Pour mémoire

Photo prise dans les années 1910 du cycliste luxembourgeois François Faber, premier étranger vainqueur du Tour de France en 1909.

Si de jeunes hommes peuvent s’empoigner pacifiquement sur les routes du Nord, c’est que d’autres hommes, jeunes eux aussi, plus jeunes encore sans doute, se sont battus et entretués sur ordres, il y a un siècle, sur ces mêmes terres qui furent leur tombeau. Alors que se profile l’étape Arras-Amiens de ce 102e Tour de France, une vieille mémoire remonte à la surface, comme une cicatrice mal refermée. Le Tour né en 1903 n’a que 102 ans et non pas 112. Pour une simple raison : entre 1915 et 1918, puis entre 1940 et 1946, il a perdu quelques unes de ses belles années. Au total, 11 Grandes Boucles n’ont pas eu lieu pour cause de guerre.

 

La première, qu’on appela trop vite la Der des Der, faucha une dizaine de millions de soldats, et presque autant de civils.
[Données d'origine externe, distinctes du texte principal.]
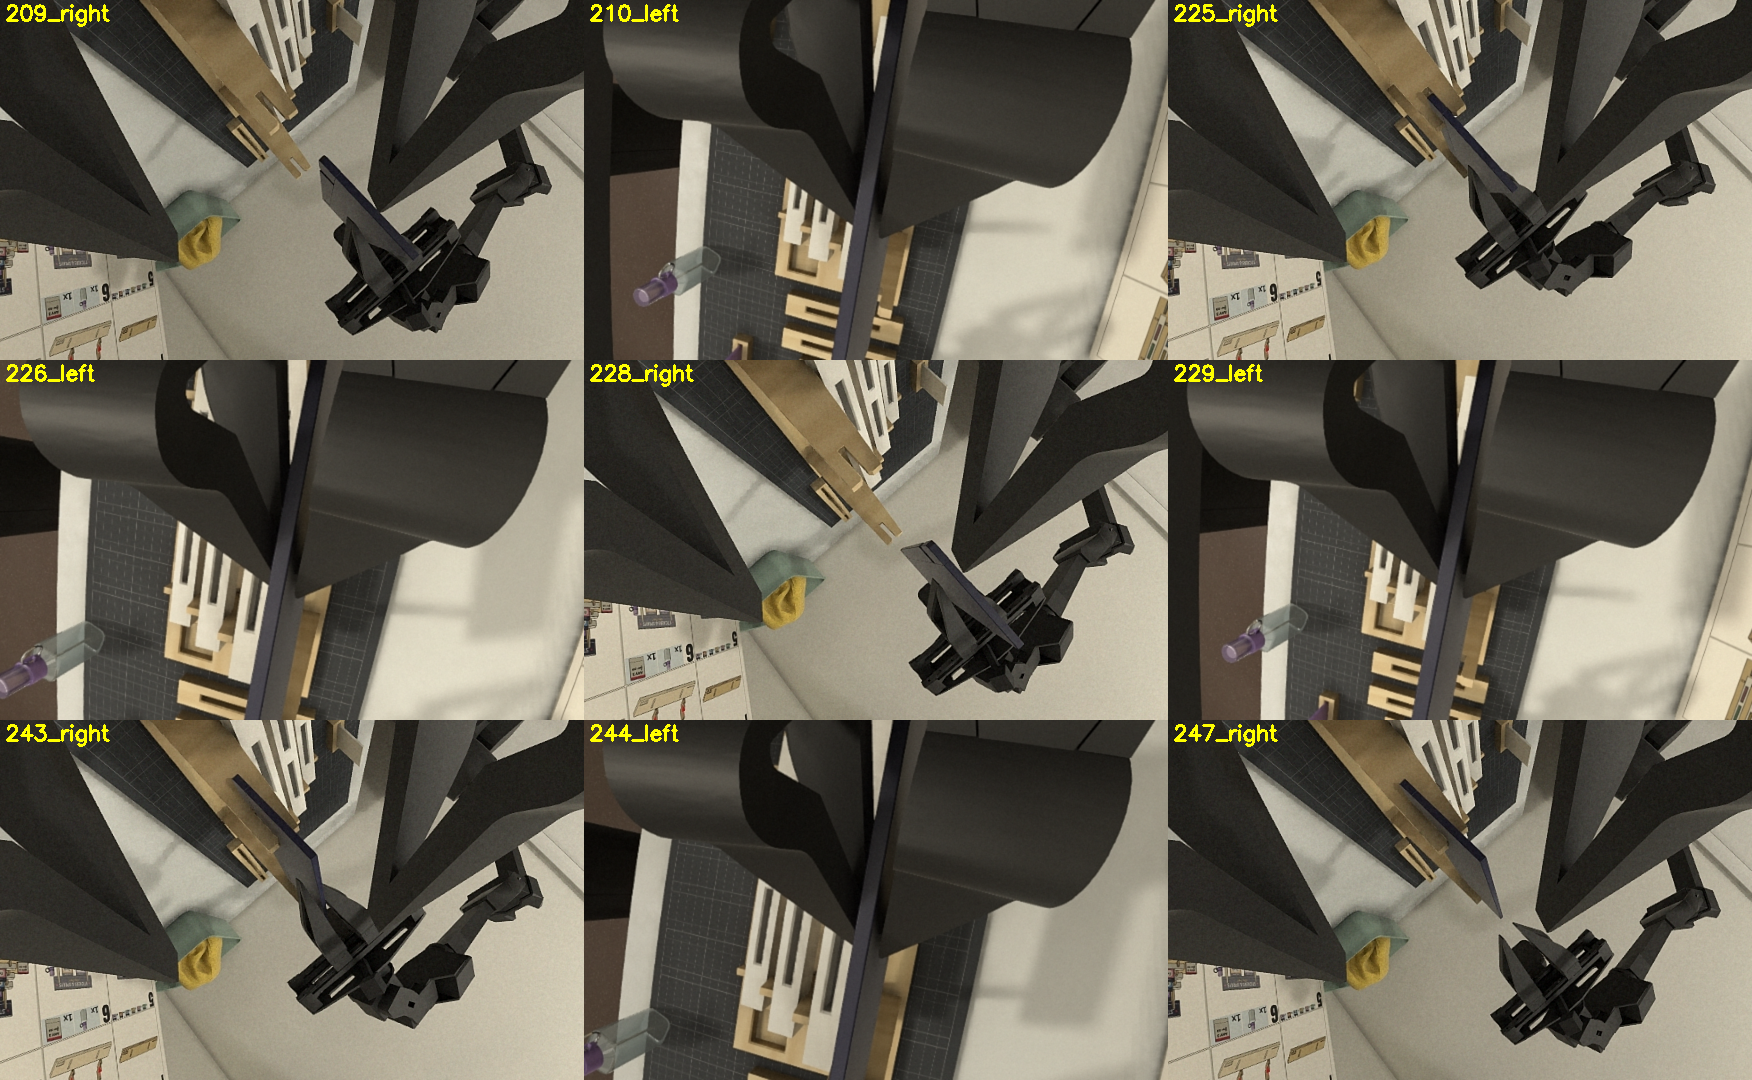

Parmi eux, trois destins liés au Tour, trois anciens vainqueurs qui ne retrouvèrent pas leur place dans les pelotons de la France rendue à la liberté. Lucien Petit-Breton, premier double vainqueur de l’épreuve (1907-1908), François Faber le franco-luxembourgeois (1er en 1909) et Octave Lapize (1er en 1910), tous virent leur destin brisé. De héros du Tour, ils devinrent des héros tout court. Lapize, passionné d’aviation, fut abattu en vol. Petit-Breton se tua en auto en 1917 alors qu’il revenait du front des Ardennes, heureux de retrouver sa femme pour sa permission de Noël. Quant à Faber, surnommé le géant de Colombes, il fut tué par une balle explosive alors qu’il était parti secourir un compagnon d’arme gravement blessé. On ne retrouva pas son corps enfoui dans un champ pilonné du Pas-de-Calais. Son nom, qui ne figurait pas sur le monument aux morts de son village natal, a enfin été gravé dans la pierre, le 9 mai 2015. Il n’est jamais trop tard pour se souvenir.